Dans le même moment, un aimable magistrat italien, M. Luigi Anfosso, membre de la Société historique de Lombardie, m’écrivait à son tour, en des termes non moins précis et affirmatifs : « Cassiciacum n’a pas disparu. Il revit dans le village actuel de Cassago, près de Côme. » Et il me proposait, en faveur de sa thèse, un certain nombre de preuves qui, sans être péremptoires, me paraissaient assez plausibles.

Mais alors, qui avait raison, des partisans de Cassago ou de ceux de Casciago ? J’étais fort embarrassé, d’autant plus qu’en jetant les yeux sur la carte, j’y découvrais un Carnago et un Camnago qui, eux aussi, pouvaient avoir la prétention d’être l’antique Cassiciacum.
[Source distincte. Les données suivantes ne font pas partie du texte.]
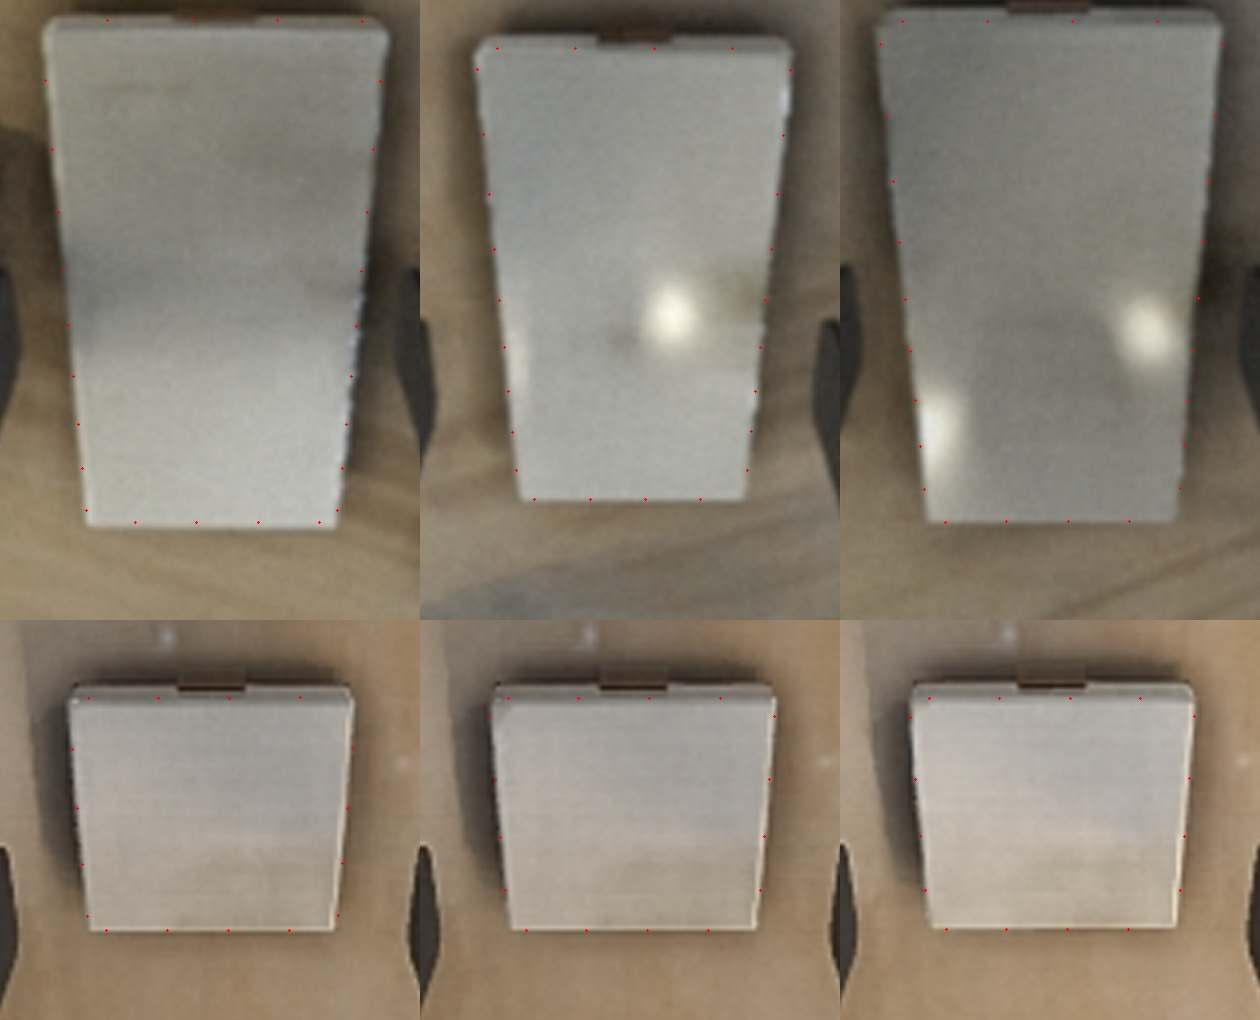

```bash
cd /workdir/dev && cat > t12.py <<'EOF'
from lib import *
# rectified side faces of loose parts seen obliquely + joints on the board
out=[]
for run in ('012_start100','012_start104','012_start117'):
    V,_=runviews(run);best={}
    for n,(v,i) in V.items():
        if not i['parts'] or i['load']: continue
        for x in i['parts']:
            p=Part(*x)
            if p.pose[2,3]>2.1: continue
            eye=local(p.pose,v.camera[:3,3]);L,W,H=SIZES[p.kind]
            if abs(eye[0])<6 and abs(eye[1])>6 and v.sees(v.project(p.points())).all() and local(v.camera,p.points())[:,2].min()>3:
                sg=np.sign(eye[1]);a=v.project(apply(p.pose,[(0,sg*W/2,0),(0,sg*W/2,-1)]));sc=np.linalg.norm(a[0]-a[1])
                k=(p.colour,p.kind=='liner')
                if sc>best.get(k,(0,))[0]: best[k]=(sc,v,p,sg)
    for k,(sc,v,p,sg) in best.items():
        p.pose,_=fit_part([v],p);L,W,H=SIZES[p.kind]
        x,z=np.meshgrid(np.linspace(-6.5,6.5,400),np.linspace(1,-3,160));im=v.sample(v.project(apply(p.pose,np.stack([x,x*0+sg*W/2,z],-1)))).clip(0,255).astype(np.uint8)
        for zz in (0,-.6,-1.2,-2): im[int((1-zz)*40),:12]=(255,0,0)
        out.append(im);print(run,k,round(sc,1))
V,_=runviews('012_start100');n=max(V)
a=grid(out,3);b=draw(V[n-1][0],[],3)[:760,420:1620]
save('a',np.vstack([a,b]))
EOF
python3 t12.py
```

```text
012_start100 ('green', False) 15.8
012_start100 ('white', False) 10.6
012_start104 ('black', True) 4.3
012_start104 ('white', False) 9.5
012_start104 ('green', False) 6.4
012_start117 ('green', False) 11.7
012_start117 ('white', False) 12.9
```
L’archéologie locale n’est jamais à court d’argumens, et, d’ailleurs, dans tout le Milanais, les noms en ago foisonnent, à peu près comme les noms en court dans notre Lorraine. Enfin, détail inquiétant, on me signalait un second Casciago, juste en face du premier, sur l’autre rive du lac de Varèse.

Dans ce genre de questions, où le sentiment a tant de part, où les preuves matérielles manquent presque toujours, rien n’est tel que de s’en rapporter à ses yeux. Quelquefois la simple figure d’un pays suffit à ruiner une hypothèse hasardeuse. Je me résolus donc d’y aller voir. Évidemment, je n’avais pas l’illusion d’aller à la conquête d’une certitude, mais je pensais y trouver des probabilités plus précises et plus convaincantes. Et puis, à mettre les choses au pis, j’aurais, en fin de compte, la consolation d’avoir parcouru de très beaux paysages et vécu, quelques jours encore, avec le souvenir très cher de saint Augustin. C’est donc à une sorte de pèlerinage que je convie mes lecteurs, un pèlerinage, où nous ne sommes pas sûrs d’arriver jusqu’à la chapelle du Saint. Mais nous en approcherons de très près, et, souvent peut-être, par les sentiers mêmes où il est passé, nous mettrons nos pas dans ses pas.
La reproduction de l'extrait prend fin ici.